Habitée par une (recon)quête de sens, notre époque remet régulièrement en question le milieu de l’entreprise et des pratiques managériales. Aleteia vous propose des clefs pour réenchanter le management et mettre l’humain au cœur des préoccupations entrepreneuriales.

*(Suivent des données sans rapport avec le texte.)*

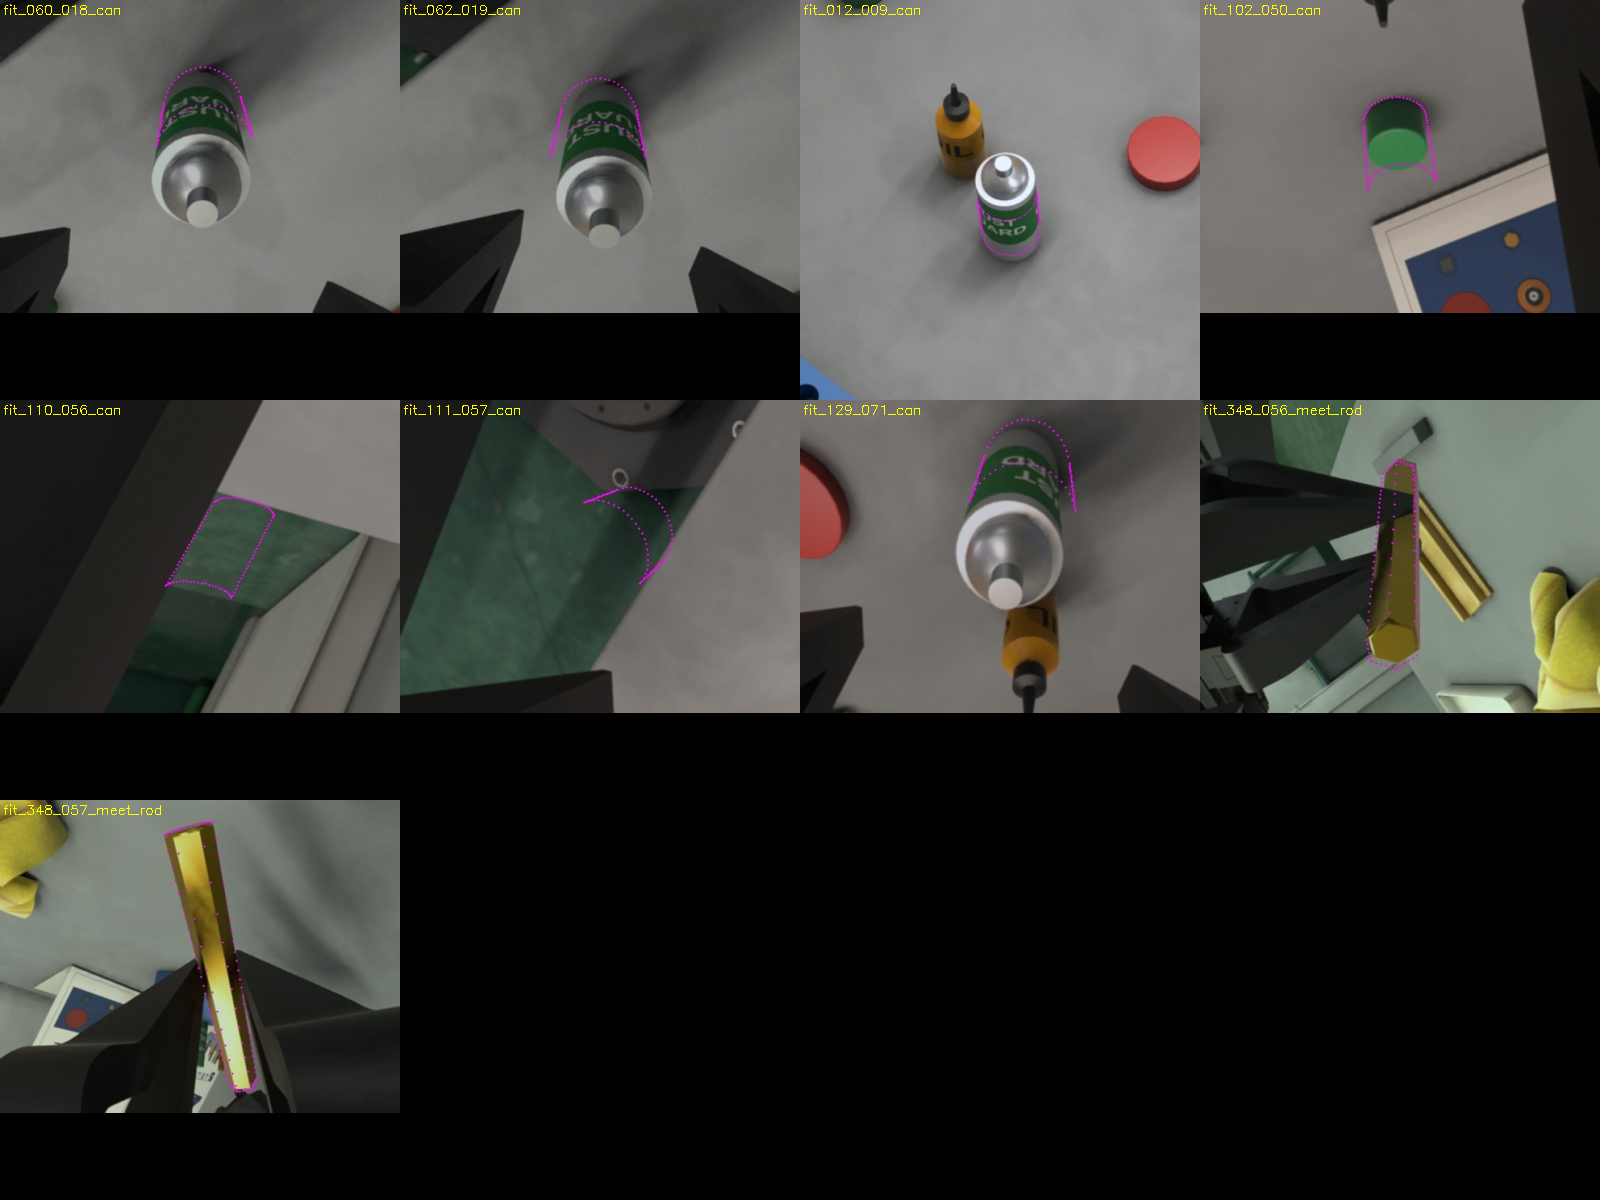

Réveil, transports, lecture de ses mails, réunion, rencontre avec le client, lecture d’un rapport, point avec son équipe, débriefing avec son n+1… Les journées en entreprise se succèdent et s’enchaînent dans un tel tourbillon qu’il est parfois difficile de reprendre sa respiration et, surtout, prendre du recul. Pourtant, cela s’avère souvent salvateur. Et si la solution était aussi simple que trois verbes ? Se centrer, se décentrer, se surcentrer.
Loin d’être une formule magique, ce résumé est le fruit de la réflexion de Pierre Teilhard de Chardin. Jésuite du XXe siècle, il a ainsi défini les conditions du bonheur. "Se centrer sur soi, afin d’exister dans le monde comme un individu, et non s’y disperser comme une vapeur d’eau", résume la Compagnie de Jésus. Se décentrer, pour devenir soi-même grâce à l’amour de l’autre, donné et reçu. Et, enfin, se surcentrer "sur un plus grand que soi, pour accomplir en nous l’Humanité". Vaste programme diront certains. Mais derrière ces mots, c’est bien à chacun de trouver la manière de l’atteindre. "Il n’existe pas de chemin unique", précise ainsi Fabienne Alamelou-Michaille, diplômée de l’Essec, théologienne et auteur de Manager avec son âme.